Beta-blocker use and cardiovascular event risk in patients with heart failure with preserved ejection fraction
- PMID: 29934526
- PMCID: PMC6015007
- DOI: 10.1038/s41598-018-27799-y
Beta-blocker use and cardiovascular event risk in patients with heart failure with preserved ejection fraction
Abstract
To assess whether beta-blocker use is associated with cardiovascular events and mortality in patients with heart failure with preserved ejection fraction (HFpEF), this study analyzed the Treatment of Preserved Cardiac Function Heart Failure with an Aldosterone Antagonist (TOPCAT) trial data using Cox proportional hazard models.
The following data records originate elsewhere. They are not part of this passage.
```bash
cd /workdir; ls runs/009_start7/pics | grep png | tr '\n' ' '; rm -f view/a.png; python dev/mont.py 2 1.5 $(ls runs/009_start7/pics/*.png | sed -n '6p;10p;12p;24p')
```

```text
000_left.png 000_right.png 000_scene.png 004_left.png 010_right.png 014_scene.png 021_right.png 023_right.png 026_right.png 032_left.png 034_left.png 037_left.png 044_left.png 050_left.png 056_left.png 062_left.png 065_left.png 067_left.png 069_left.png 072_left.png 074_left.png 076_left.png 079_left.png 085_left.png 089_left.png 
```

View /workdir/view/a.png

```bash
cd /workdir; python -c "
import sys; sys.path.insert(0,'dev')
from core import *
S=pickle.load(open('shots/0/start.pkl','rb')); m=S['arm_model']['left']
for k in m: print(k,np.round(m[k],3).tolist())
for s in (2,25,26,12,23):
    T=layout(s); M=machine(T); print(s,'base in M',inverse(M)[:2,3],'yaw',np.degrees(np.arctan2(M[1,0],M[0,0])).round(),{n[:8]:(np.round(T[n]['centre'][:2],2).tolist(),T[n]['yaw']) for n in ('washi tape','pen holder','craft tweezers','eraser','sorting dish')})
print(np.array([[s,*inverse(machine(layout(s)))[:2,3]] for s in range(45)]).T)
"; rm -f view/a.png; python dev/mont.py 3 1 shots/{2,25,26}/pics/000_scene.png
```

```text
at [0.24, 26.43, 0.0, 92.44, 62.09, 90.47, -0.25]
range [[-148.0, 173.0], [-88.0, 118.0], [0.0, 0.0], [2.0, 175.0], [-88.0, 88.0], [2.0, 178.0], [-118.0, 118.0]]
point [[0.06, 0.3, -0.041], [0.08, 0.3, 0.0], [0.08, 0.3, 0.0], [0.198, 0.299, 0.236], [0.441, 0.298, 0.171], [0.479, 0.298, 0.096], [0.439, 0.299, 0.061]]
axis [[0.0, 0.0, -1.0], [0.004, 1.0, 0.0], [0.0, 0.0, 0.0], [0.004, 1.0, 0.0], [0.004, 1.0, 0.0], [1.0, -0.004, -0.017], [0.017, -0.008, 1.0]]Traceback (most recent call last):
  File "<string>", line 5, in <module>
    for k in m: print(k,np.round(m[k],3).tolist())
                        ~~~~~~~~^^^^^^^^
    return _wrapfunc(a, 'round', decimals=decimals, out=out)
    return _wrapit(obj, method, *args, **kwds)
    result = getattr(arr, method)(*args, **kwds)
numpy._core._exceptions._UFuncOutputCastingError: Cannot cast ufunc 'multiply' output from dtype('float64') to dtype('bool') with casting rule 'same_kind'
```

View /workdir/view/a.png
Adjusted HRs for composite cardiovascular events in all patients and in patients without previous MI were significantly higher for those on beta-blockers than for those not on beta-blockers (Hazard ratio [HR] for all patients 1.23, 95% confidence interval [95% CI] 1.02-1.49; HR for patients without previous MI 1.35, 95% CI 1.08-1.70), whereas that for patients with previous MI was not significantly different (HR 1.06, 95% CI 0.74-1.54). Additionally, cardiovascular event risk in propensity score-matched patients without previous MI was significantly higher in those on beta-blockers than in those not on beta-blockers. Risks of all-cause death, major cardiovascular events, and heart failure hospitalization were significantly higher in those on beta-blockers than in those not on beta-blockers. Beta-blocker use in HFpEF patients, particularly those without previous MI, was associated with increased risk of unfavorable cardiovascular events.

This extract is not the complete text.